Most Boeing Co. employees help build jetliners laden with futuristic technology. Then there’s Michael Lombardi, whose work encompasses not just carbon-fiber 787 Dreamliners but also World War II bombers and antique wood-and-linen seaplanes.
From a basement near the planemaker’s Seattle-area industrial hub, Lombardi tends to shelves full of old engineering drawings, priceless airplane models and 50,000 cans of motion-picture films documenting the evolution of flight. He’s the chief company historian. As Boeing turns 100 Friday, he’s never been busier sifting through boxes of donated artifacts, dredging up historic memorabilia and helping plan centennial events.

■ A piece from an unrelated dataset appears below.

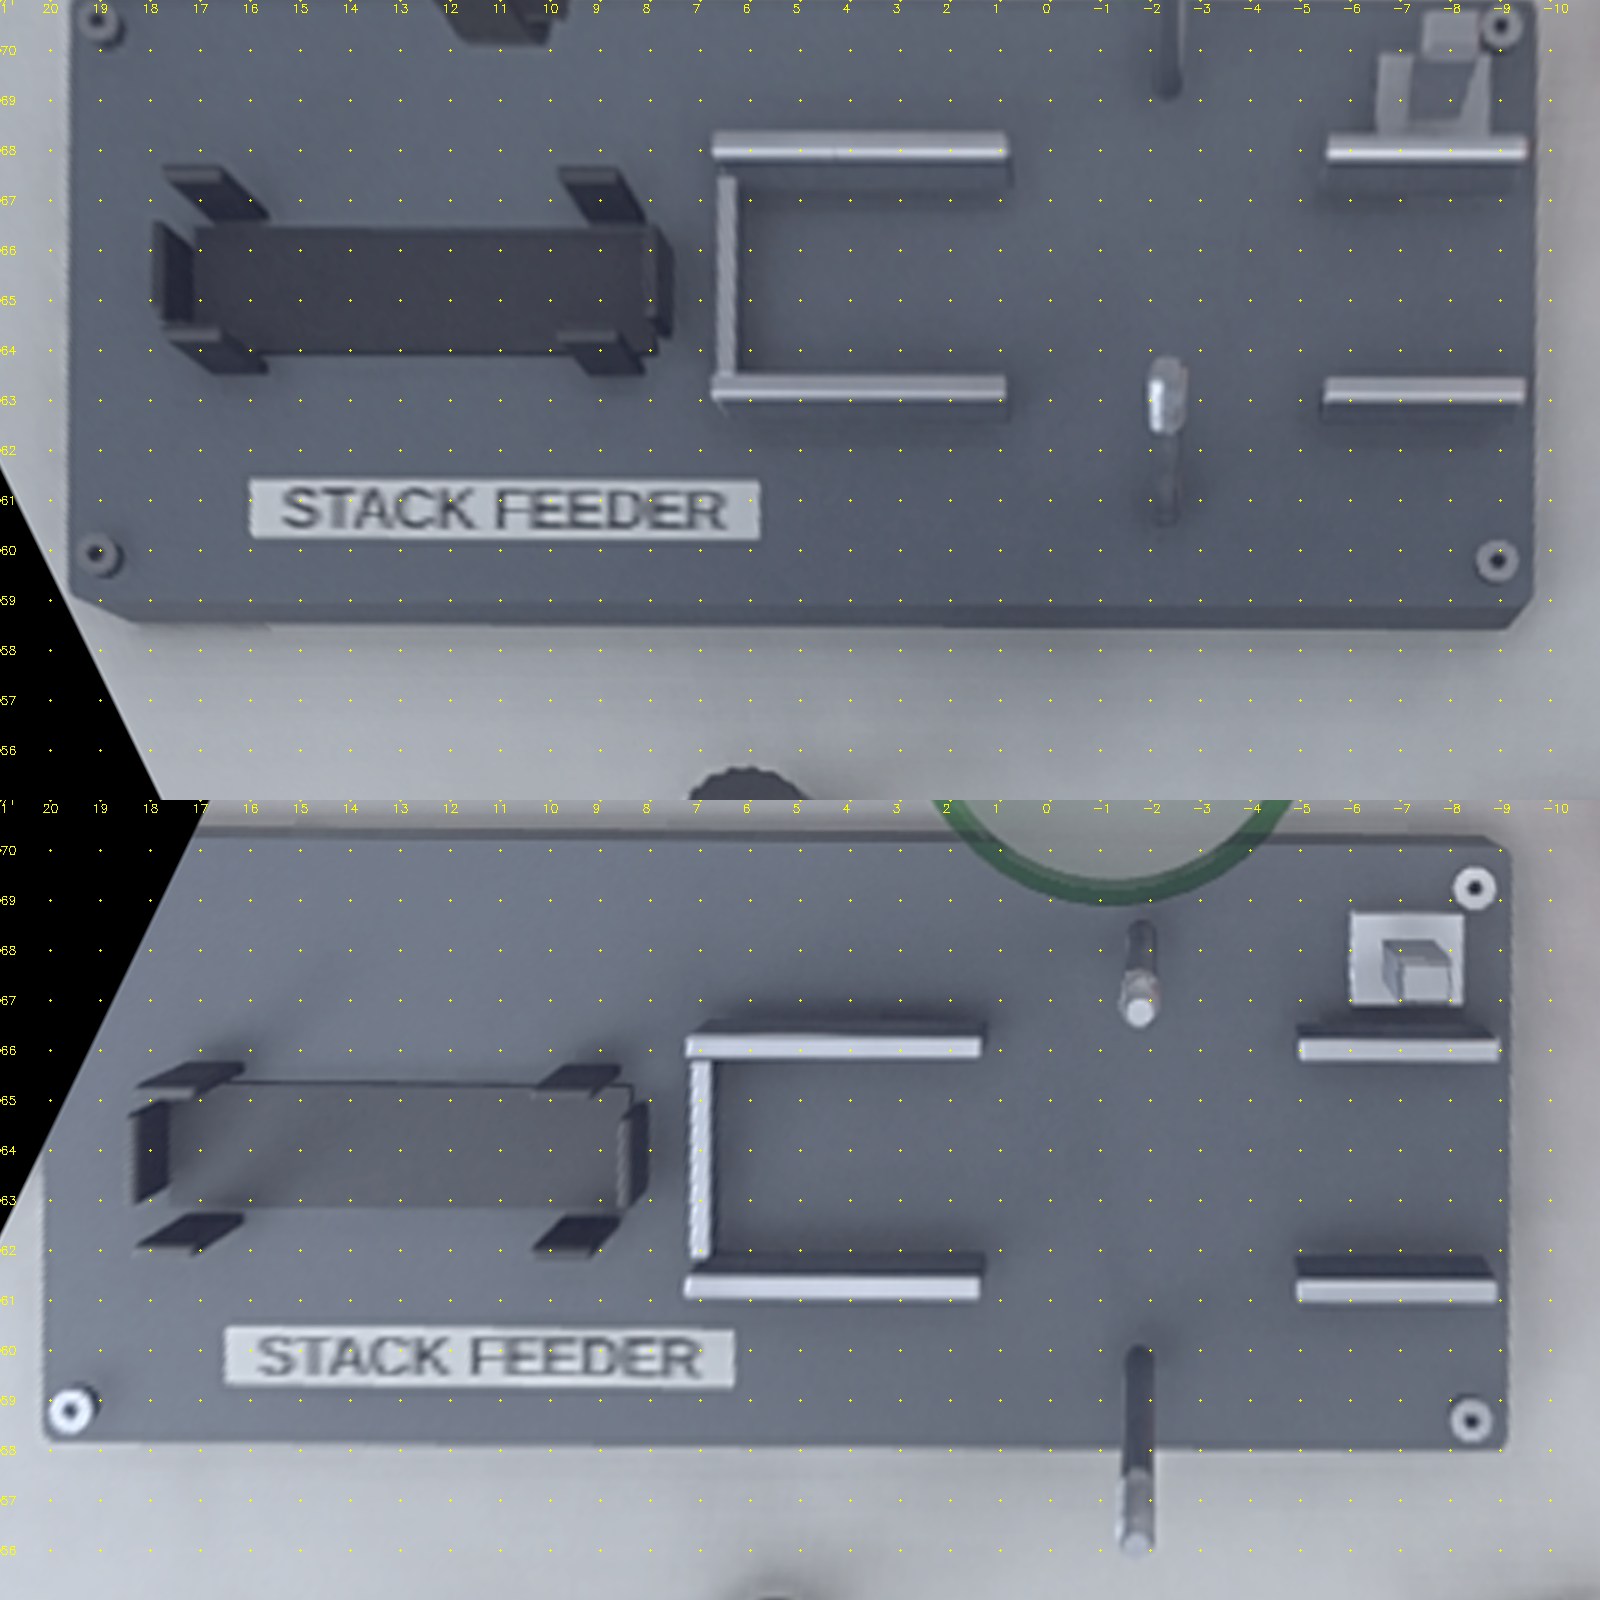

Lombardi, 56, is the third person to hold the post at Boeing and is a stalwart in a small band working to preserve U.S. company records. It’s a coveted job, given the low turnover and Boeing’s role in shaping 20th century events such as the Normandy invasion and the race to the moon. Since Lombardi took charge of the company archives in 1994, five chief executive officers have come and gone.
“The hard part was waiting 15 years for my predecessor to retire,’’ he said.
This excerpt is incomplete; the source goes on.